In recent months, Congress has also considered legislation like the CLARITY Act, which aims to define stablecoin regulation and clarify jurisdictional boundaries. The debate around that bill has highlighted tensions between banks and crypto firms over stablecoin rewards, as seen in the JPMorgan CEO Jamie Dimon's criticism of Coinbase CEO Brian Armstrong. The CFTC's advisory subtly reinforces the idea that crypto markets operate on a different rhythm and may require tailored regulatory approaches.
Notably, the approvals for perpetual futures at Kalshi and Coinbase do not grant carte blanche for all such products. The CFTC said it will continue to monitor these contracts and may impose additional conditions if risks emerge. The agency also emphasized that firms must maintain robust compliance programs, including real-time market surveillance and customer protection measures.
Global Implications and Competitive Dynamics
The U.S. regulatory stance on 24/7 crypto trading contrasts with jurisdictions like the European Union, which is moving toward its own Markets in Crypto-Assets (MiCA) framework. MiCA does not explicitly mandate 24/7 trading but allows for it. In Asia, Singapore and Hong Kong have also permitted perpetual futures under strict licensing conditions.
The CFTC's approval could encourage more U.S. platforms to offer these products, potentially diverting volume from offshore exchanges that previously dominated. However, the advisory regarding traditional derivatives may keep those markets within conventional hours, preserving a clear demarcation between crypto and non-crypto assets.
Market participants have reacted positively to the approvals, noting that regulated perpetual futures provide a safer avenue for hedging and speculation. The contracts traded on Kalshi and Coinbase will be subject to position limits, reporting requirements, and transparent pricing. This regulatory oversight is expected to attract institutional investors who were previously hesitant to engage with unregulated offshore markets.
At the same time, the CFTC's warning about 24/7 trading for other sectors has sparked debate among exchanges.

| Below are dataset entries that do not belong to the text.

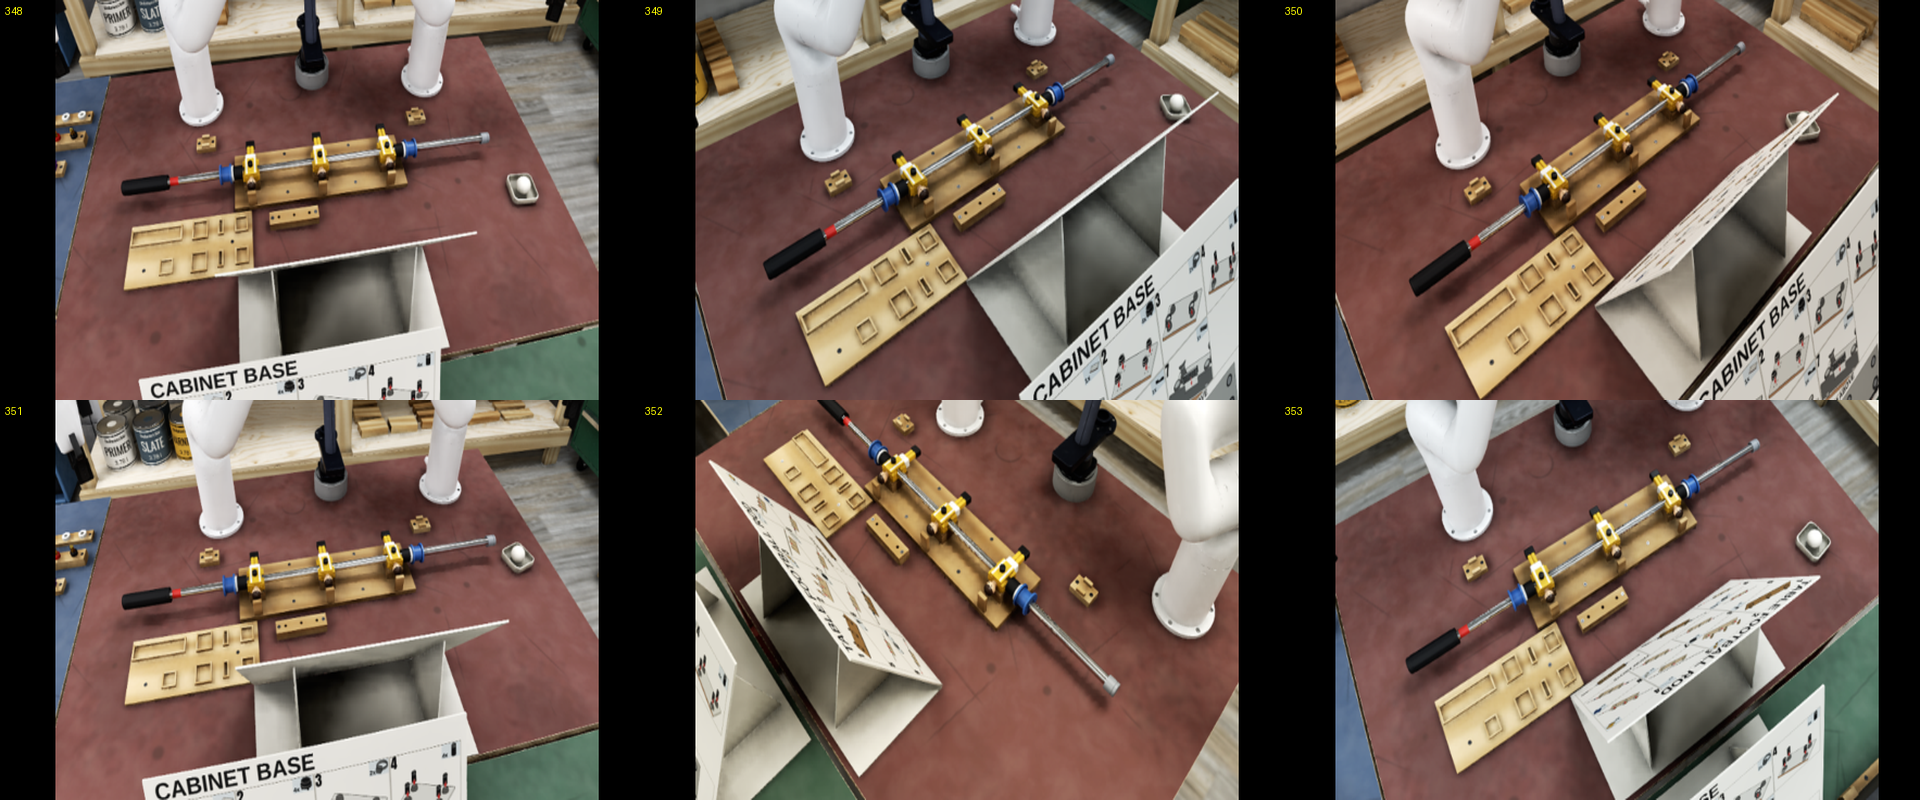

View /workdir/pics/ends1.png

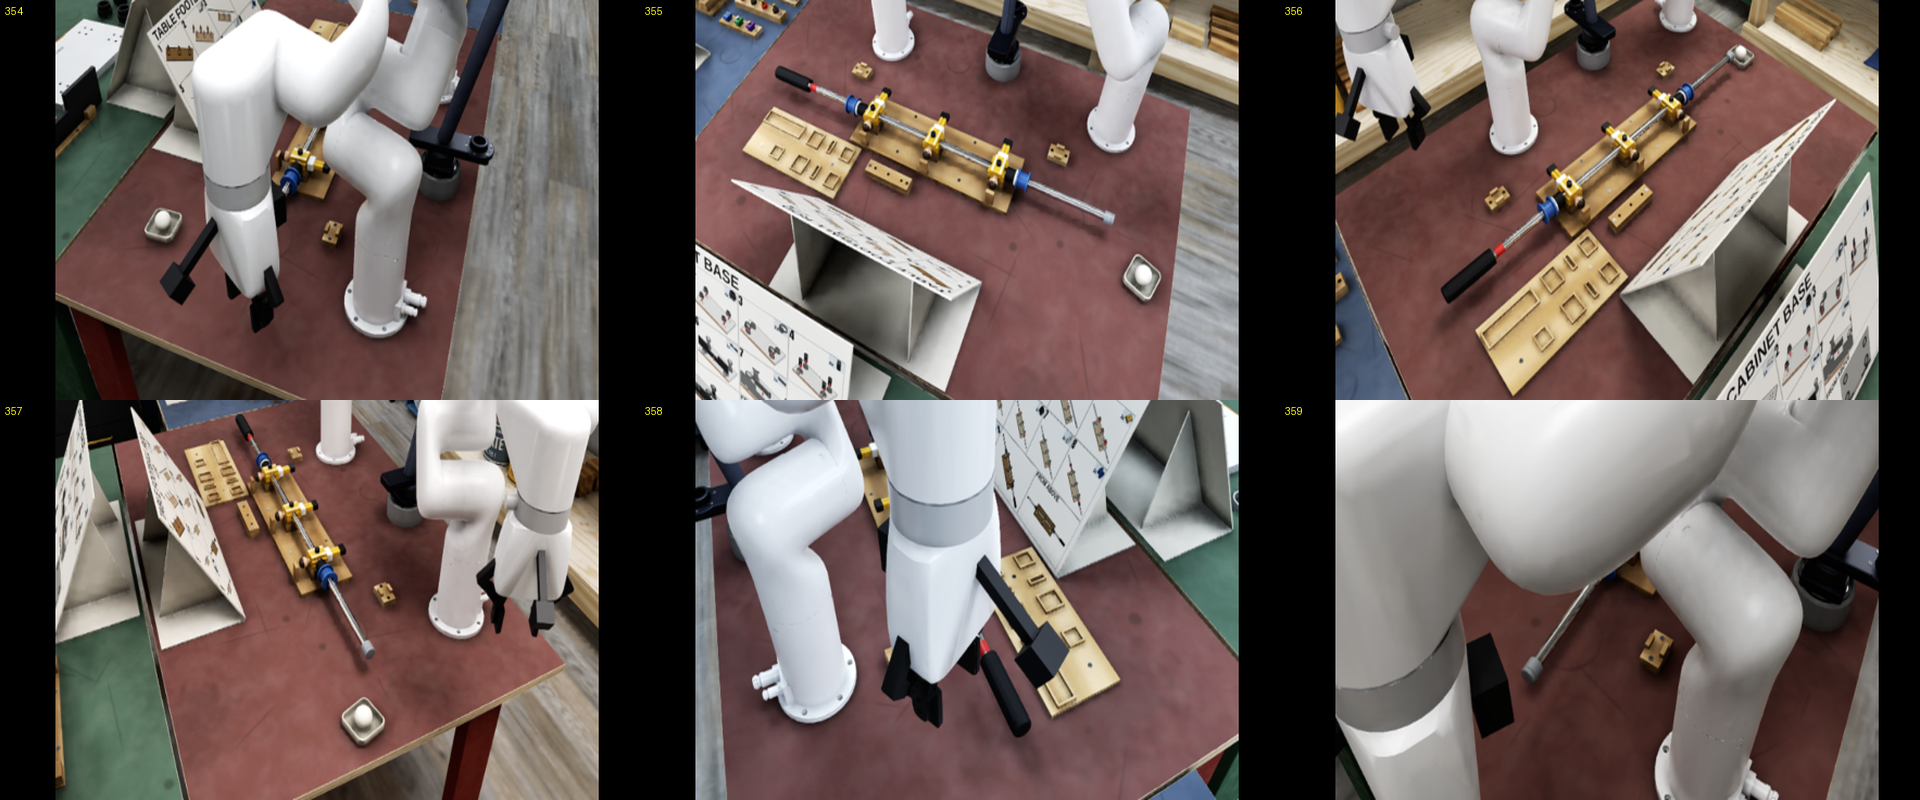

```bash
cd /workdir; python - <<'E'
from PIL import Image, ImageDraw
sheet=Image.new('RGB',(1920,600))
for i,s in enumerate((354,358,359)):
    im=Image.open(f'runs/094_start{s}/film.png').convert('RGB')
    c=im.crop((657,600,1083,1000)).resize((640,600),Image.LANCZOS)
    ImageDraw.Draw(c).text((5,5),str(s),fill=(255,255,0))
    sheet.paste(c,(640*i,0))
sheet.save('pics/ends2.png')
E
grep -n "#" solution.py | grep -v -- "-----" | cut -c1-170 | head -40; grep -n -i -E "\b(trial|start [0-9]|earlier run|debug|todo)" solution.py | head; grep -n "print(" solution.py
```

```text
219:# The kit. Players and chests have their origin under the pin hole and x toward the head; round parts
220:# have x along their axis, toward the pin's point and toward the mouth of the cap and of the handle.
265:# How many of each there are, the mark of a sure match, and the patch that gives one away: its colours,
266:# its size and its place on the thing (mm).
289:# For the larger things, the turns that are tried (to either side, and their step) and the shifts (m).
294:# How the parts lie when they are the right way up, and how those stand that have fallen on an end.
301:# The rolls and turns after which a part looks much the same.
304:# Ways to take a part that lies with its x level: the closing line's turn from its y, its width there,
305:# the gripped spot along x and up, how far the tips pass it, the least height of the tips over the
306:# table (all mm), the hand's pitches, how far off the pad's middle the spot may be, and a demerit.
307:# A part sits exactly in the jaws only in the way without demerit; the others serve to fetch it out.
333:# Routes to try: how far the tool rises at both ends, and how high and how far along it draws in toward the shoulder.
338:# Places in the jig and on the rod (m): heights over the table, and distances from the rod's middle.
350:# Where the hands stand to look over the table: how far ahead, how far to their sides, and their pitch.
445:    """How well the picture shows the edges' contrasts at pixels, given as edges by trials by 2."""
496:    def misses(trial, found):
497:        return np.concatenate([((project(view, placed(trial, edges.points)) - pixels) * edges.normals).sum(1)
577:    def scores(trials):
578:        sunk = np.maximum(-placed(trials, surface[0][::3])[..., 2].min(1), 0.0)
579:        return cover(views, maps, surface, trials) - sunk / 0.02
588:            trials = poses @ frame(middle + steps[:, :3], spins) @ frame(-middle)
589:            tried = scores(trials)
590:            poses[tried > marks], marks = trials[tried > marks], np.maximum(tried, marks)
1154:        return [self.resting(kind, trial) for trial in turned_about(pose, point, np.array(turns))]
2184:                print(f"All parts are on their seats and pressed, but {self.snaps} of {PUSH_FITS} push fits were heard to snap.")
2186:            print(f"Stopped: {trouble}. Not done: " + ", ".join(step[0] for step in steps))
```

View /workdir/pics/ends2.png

Some argue that modern technology makes round-the-clock trading feasible for all asset classes, while others contend that the physical settlement processes and liquidity patterns of traditional markets do not warrant it. The CFTC's guidance may tilt the balance in favor of maintaining the status quo for now.
Historical Evolution of Trading Hours
The concept of 24/7 trading is not entirely new. Electronic trading systems have allowed near-continuous access to many markets for decades. Foreign exchange markets operate 24 hours a day on weekdays, and major stock exchanges have extended hours for certain products. However, full weekend trading remains rare due to liquidity gaps and settlement complexities.
The crypto market, being digital and global by nature, has always traded around the clock. This has normalized constant monitoring for participants. The CFTC's advisory recognizes that crypto firms have already built systems to handle this, whereas traditional firms would need to invest heavily to replicate it safely.
The regulator's nuanced stance is likely to inform future policy decisions. As the crypto industry matures, its operational differences from legacy finance will continue to challenge regulators to adapt without sacrificing investor protection. The CFTC's recent actions suggest a pragmatic path forward: embrace crypto's unique characteristics within a regulated framework while cautioning against thoughtless adoption of those characteristics in other domains.